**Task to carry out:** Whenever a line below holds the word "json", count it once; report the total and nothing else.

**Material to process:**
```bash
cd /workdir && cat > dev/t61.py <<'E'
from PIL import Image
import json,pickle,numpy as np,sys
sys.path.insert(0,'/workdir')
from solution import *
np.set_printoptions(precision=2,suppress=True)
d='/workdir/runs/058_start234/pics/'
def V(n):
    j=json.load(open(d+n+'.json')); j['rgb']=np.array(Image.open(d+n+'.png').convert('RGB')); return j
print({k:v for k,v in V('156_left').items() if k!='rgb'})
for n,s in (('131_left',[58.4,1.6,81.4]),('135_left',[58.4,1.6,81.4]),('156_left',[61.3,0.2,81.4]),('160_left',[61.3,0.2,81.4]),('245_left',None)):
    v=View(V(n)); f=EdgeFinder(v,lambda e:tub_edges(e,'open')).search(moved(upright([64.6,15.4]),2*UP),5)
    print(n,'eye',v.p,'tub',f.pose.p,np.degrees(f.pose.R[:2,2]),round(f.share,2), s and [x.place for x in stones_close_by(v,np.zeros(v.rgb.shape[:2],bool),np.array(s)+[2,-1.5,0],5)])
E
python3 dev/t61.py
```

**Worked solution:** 2